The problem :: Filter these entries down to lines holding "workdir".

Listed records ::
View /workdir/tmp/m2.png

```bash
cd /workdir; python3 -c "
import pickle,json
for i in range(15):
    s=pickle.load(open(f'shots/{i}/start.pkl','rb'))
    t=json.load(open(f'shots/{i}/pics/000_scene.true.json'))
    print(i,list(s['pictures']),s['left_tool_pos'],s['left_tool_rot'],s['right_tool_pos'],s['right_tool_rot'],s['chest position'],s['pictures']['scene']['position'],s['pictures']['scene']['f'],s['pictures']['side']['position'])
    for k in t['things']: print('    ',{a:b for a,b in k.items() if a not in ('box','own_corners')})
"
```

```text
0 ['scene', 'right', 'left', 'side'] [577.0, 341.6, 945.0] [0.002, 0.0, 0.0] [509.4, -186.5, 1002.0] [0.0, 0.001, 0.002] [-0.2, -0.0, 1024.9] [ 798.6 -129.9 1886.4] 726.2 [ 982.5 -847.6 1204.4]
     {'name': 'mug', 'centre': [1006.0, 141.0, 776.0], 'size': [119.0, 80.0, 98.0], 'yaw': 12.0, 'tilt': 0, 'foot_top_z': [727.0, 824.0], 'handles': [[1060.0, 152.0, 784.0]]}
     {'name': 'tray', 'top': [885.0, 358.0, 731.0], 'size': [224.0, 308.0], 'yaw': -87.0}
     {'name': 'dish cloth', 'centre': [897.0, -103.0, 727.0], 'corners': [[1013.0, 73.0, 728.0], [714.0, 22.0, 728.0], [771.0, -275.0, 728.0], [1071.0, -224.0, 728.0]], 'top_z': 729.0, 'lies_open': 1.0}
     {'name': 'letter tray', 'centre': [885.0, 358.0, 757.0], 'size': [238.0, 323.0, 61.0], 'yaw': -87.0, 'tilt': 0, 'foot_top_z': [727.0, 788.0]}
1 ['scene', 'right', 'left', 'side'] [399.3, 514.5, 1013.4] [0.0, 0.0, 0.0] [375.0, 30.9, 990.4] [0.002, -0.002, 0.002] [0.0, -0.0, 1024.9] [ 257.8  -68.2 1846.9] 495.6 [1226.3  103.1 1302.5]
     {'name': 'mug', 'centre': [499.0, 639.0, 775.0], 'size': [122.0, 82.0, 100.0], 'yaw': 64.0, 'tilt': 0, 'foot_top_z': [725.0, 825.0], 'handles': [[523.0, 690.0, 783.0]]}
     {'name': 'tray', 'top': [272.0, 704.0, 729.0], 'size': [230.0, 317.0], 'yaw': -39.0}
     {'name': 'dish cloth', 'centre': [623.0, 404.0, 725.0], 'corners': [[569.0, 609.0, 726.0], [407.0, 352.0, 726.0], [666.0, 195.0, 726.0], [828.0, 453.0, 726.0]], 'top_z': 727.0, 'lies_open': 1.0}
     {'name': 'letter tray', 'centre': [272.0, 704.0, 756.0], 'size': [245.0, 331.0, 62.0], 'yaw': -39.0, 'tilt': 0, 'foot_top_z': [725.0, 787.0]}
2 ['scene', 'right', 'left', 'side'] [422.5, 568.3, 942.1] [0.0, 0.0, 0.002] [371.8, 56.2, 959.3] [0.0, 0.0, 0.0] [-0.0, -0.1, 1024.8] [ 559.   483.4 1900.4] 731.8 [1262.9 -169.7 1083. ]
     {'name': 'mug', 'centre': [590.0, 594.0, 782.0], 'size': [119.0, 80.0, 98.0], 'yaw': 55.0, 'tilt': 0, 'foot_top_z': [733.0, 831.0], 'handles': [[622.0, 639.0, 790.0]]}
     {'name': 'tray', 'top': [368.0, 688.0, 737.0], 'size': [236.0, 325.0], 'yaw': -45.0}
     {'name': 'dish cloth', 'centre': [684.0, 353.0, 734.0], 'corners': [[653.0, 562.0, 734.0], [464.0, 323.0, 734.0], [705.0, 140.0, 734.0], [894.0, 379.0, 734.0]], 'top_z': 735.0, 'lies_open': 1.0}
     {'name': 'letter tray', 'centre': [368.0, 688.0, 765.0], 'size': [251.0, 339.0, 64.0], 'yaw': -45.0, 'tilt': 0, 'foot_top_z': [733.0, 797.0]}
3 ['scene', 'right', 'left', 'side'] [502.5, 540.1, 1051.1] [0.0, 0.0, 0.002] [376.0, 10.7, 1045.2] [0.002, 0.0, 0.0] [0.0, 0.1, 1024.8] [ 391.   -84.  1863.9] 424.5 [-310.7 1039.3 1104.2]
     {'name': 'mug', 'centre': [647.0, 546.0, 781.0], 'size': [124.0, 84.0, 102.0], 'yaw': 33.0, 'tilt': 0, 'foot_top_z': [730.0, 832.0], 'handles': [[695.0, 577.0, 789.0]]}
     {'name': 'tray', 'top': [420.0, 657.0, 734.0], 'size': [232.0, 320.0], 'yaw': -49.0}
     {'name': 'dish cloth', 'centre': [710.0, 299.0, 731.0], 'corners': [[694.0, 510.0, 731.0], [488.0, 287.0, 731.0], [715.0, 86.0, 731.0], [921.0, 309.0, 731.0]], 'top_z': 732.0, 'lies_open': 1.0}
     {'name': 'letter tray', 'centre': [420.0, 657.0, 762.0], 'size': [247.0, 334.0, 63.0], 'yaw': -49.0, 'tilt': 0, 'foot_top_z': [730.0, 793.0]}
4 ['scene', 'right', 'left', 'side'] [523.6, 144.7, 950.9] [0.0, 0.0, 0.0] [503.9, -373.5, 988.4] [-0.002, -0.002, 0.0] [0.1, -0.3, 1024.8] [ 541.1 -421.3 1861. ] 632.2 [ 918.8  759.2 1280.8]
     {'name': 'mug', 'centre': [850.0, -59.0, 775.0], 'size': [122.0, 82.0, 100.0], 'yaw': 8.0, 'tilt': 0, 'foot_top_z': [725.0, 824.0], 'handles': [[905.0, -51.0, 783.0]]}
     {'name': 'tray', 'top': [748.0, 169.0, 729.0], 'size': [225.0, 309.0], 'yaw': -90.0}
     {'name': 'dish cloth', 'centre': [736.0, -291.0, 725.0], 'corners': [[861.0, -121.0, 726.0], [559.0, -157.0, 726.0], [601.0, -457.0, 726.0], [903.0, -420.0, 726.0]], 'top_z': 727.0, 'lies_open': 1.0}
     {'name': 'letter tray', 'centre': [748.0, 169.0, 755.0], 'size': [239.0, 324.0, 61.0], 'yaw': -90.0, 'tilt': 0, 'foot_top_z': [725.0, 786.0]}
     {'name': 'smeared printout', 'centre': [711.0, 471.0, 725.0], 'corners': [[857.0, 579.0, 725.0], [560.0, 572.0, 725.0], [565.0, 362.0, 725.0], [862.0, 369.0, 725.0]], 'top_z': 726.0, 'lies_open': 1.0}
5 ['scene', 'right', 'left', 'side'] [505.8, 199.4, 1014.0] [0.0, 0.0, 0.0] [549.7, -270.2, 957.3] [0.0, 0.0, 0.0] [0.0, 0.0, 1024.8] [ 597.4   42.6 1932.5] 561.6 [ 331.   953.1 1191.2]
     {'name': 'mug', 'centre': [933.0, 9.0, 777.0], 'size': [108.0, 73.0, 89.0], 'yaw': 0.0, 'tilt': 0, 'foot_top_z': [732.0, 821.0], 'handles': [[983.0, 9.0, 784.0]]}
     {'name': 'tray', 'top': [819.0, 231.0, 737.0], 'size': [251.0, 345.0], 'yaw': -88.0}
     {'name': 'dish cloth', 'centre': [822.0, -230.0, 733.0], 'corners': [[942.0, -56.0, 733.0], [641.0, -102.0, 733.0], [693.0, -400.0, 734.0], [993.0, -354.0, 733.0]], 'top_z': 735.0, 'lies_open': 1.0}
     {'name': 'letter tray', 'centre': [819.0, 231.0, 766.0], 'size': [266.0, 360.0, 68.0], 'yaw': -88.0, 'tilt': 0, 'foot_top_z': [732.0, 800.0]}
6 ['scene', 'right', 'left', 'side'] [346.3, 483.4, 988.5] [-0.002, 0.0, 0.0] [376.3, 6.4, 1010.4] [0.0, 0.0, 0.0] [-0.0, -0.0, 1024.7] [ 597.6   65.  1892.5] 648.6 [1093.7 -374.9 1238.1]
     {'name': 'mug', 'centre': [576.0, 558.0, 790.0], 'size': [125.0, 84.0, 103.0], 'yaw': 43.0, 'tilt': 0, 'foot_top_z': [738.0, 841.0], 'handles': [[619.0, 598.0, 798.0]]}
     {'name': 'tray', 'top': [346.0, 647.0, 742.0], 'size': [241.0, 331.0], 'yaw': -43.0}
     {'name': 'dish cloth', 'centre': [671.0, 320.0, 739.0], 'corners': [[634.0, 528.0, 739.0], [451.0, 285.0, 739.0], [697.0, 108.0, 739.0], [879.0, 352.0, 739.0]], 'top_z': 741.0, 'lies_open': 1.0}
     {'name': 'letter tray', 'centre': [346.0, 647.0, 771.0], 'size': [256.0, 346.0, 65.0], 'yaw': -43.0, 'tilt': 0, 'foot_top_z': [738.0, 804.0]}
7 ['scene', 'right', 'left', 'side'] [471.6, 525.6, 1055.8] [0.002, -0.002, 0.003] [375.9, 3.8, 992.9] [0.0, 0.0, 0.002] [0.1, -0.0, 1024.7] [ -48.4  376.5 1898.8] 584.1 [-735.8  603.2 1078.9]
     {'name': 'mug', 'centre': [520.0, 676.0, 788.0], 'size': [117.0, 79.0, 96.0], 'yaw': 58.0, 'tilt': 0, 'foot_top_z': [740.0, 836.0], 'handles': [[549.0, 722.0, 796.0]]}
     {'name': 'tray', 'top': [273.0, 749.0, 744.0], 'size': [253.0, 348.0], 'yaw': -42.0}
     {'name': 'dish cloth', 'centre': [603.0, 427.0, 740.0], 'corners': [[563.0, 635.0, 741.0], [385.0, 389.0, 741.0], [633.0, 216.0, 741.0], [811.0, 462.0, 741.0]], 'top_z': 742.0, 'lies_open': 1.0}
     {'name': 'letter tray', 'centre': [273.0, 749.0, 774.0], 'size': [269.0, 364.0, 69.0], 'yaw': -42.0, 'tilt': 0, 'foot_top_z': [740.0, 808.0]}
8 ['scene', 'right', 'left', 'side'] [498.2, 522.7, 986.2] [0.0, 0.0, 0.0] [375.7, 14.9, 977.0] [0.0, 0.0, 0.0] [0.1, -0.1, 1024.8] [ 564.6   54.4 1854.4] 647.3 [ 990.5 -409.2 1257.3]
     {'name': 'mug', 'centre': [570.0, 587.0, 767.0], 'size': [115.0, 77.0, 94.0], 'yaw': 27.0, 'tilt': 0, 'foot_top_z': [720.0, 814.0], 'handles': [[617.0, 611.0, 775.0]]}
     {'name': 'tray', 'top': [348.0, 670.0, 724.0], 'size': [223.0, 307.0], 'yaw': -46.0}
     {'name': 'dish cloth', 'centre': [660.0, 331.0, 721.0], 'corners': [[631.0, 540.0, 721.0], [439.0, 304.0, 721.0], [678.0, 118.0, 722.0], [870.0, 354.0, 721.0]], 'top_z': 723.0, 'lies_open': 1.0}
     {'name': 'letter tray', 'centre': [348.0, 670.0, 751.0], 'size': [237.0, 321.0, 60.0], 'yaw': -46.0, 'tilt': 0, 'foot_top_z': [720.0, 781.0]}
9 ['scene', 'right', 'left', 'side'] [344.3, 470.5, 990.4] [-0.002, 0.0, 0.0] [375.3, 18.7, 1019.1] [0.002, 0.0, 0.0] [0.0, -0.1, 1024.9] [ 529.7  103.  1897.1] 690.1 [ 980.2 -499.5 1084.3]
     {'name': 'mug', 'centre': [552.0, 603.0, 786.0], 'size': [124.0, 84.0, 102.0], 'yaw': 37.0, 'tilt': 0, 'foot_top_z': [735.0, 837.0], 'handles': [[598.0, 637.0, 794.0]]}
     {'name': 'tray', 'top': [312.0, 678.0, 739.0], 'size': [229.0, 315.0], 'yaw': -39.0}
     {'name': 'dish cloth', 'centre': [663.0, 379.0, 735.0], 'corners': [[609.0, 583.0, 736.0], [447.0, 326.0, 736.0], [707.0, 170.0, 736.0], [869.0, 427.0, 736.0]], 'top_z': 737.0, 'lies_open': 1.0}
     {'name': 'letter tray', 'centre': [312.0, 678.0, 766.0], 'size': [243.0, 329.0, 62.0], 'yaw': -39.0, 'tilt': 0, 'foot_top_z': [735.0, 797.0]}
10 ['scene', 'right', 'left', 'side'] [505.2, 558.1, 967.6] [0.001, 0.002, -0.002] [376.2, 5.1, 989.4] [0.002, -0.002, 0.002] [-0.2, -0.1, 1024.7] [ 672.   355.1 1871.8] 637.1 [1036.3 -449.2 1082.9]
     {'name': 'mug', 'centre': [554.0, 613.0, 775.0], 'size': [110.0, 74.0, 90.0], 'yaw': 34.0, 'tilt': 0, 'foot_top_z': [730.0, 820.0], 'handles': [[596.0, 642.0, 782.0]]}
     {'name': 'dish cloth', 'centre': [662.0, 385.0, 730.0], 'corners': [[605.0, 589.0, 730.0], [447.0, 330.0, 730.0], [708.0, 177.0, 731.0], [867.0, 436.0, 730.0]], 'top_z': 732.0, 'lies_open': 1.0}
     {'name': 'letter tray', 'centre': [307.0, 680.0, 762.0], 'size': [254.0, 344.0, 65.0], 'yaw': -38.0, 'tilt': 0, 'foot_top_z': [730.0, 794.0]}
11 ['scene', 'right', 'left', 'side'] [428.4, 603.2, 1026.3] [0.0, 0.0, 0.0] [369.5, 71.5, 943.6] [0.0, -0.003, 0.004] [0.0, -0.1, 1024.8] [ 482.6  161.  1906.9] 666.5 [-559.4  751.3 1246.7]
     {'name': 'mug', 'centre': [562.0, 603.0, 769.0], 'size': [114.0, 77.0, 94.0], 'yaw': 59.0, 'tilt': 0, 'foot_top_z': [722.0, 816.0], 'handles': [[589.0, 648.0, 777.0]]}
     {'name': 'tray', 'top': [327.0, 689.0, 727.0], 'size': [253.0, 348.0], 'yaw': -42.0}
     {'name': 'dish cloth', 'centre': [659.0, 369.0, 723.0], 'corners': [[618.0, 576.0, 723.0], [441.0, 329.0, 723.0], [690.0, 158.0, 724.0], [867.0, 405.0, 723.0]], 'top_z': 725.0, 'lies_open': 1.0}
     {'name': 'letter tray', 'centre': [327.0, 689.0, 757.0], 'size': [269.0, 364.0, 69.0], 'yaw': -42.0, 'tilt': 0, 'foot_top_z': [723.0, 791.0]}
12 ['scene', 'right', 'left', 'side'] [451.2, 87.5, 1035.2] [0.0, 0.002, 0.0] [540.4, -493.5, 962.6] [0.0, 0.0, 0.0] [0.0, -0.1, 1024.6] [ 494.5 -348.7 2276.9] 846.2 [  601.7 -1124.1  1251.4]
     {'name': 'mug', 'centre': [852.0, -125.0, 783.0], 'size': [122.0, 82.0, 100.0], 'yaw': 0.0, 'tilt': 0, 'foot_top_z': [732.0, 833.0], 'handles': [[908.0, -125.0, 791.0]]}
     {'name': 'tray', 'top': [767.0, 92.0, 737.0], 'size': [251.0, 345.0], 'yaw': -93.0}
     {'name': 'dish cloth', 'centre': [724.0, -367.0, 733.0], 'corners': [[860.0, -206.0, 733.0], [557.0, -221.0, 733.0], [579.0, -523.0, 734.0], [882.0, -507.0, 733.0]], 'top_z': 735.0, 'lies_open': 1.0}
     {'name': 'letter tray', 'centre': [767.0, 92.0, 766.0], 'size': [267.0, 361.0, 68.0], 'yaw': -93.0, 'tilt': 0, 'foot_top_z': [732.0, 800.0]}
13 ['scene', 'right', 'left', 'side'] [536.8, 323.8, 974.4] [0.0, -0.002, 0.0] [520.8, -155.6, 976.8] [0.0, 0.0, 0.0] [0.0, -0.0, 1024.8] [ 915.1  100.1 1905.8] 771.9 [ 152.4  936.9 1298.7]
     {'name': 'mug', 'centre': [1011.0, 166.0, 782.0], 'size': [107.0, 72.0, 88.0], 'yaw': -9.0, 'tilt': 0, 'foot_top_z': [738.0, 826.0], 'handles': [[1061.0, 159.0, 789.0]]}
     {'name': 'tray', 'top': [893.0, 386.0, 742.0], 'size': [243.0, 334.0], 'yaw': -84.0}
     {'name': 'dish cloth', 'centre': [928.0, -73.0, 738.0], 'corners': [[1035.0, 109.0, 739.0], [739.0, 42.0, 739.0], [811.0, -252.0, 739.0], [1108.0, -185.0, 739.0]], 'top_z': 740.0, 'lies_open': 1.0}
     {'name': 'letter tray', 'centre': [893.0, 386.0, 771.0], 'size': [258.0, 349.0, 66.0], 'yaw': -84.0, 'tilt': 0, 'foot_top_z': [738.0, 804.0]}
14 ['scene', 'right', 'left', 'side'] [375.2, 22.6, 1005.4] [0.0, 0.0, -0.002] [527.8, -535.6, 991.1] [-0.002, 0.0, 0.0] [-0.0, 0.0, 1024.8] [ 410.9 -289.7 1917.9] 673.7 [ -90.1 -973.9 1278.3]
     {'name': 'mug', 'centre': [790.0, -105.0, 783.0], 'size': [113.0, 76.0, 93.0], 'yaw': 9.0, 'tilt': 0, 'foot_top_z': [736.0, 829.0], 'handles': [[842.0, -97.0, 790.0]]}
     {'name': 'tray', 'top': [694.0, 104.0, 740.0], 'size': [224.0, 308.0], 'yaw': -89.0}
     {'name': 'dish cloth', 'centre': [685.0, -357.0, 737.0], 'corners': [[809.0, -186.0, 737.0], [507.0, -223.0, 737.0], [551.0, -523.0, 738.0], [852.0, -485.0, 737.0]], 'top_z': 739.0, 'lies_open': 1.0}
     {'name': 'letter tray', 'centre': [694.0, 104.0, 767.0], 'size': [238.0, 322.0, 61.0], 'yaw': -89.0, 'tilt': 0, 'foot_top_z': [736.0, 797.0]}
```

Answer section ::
View /workdir/tmp/m2.png
cd /workdir; python3 -c "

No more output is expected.